I read Male Fantasies fifteen years ago and I was greatly impressed. I’m not sure what has brought me back to Theweleit now, aside from my general project of looking at other theoretical sources (from Whitehead to Jaynes to McKenna to Kittler to Canetti) instead of just rereading the usual French suspects. But, besides Male Fantasies, it turns out that only one quite slender volume of Theweleit’s has been translated into English: Object-Choice (All You Need Is Love). It’s a discussion of Freud’s notion of “object-choice,” i.e. how we “choose” the people we fall in love with.
Theweleit first gives a typology of the varieties of object-choice, proposing a lot of categories in addition to Freud’s. He then looks at Freud’s own “object-choices,” looking at his relationships with his wife, with his daughter Anna, with his patients, with his female disciples (women psychoanalysts were important in the early history of the psychoanalytic movement), and with women who “mediated” his intense relationships with other men (most notably hear, C. G. Jung’s wife).
Psychoanalyzing Freud himself is something that has been done widely in the last 25 years; this aspect of Theweleit’s book isn’t all that new or (to me) interesting. What is interesting about the book is this:
Theweleit brings out the sense, which one finds in Freud at his best, that our deepest desires and actions are ones over which we have no control, and which we cannot possibly understand, or even recognize in and about ourselves. This sense of our inevitable blindness to our own motives, of the way the “self” is imbricated in configurations of meaning that extend far beyond it, is what’s missing from all those contemporary approaches to the mind, cognitive or otherwise, that congratulate themselves on leaving Freud behind.
And this is the aspect of Freud that I cannot give up, no matter how unfortunate (Oedipus) and obnoxious (the discussions of female sexuality) I find so many of his particular formulations to be.
As a “postmodern” person, I can’t be happy with Freud’s (characteristically modernist) insistence on interiority and “depth psychology.” We don’t believe any longer in that old, deep self, which Freud maintained in his theories, even as he showed it to be irretrievably riven.

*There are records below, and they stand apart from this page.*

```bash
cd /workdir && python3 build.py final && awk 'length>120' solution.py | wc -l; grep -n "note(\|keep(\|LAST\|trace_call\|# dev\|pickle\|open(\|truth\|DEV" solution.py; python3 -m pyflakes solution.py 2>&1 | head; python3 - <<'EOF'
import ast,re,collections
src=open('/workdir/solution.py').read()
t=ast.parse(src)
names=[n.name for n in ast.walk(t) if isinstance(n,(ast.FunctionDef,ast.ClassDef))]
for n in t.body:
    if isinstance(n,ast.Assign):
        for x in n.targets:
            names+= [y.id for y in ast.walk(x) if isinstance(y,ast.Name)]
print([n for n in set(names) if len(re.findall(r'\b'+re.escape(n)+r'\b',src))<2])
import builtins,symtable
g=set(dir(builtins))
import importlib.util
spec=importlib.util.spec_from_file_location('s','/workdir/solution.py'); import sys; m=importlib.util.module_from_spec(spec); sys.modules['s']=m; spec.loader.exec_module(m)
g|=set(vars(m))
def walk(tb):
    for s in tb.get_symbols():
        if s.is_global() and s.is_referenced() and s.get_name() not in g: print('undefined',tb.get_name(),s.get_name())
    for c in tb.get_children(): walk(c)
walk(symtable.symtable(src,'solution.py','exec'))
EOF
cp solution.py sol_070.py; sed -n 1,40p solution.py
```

But Theweleit redoes Freud, you might say, laterally instead of in depth. He traces horizontal networks of effects in the place of Freudian profundity. In Object-Choice, this is done both through the multiplication of Freud’s categories, and through the way that Theweleit extends their reach throughout the social field — so that male “object-choices,” in particular, turn out to have as much to do with social class, with institutional power relations, and above all with the continual subordination of women, as they do with the old Oedipal triangle. Though he’s more Freudian than Deleuze and Guattari (and though he certainly has that sense of the irremediable that D& G programatically reject — which rejection is one of my problems with D&G), Theweleit definitely shows, in a manner congruent with theirs, how unconscious drives and desires invest the whole social field, and not just the self-enclosed nuclear family.
That, and Theweleit’s love for rock ‘n’ roll, are what drive his work. (I’m ambivalent about the rock ‘n’ roll part, because it makes me fear that Theweleit might be one of those people who, while understanding the greatness of the Beatles, the Stones, and Dylan, fails to display a similar enthusiasm for more recent developments. Is Theweleit down with Missy and Timbaland, or with Dizzee Rascal? I honestly don’t know).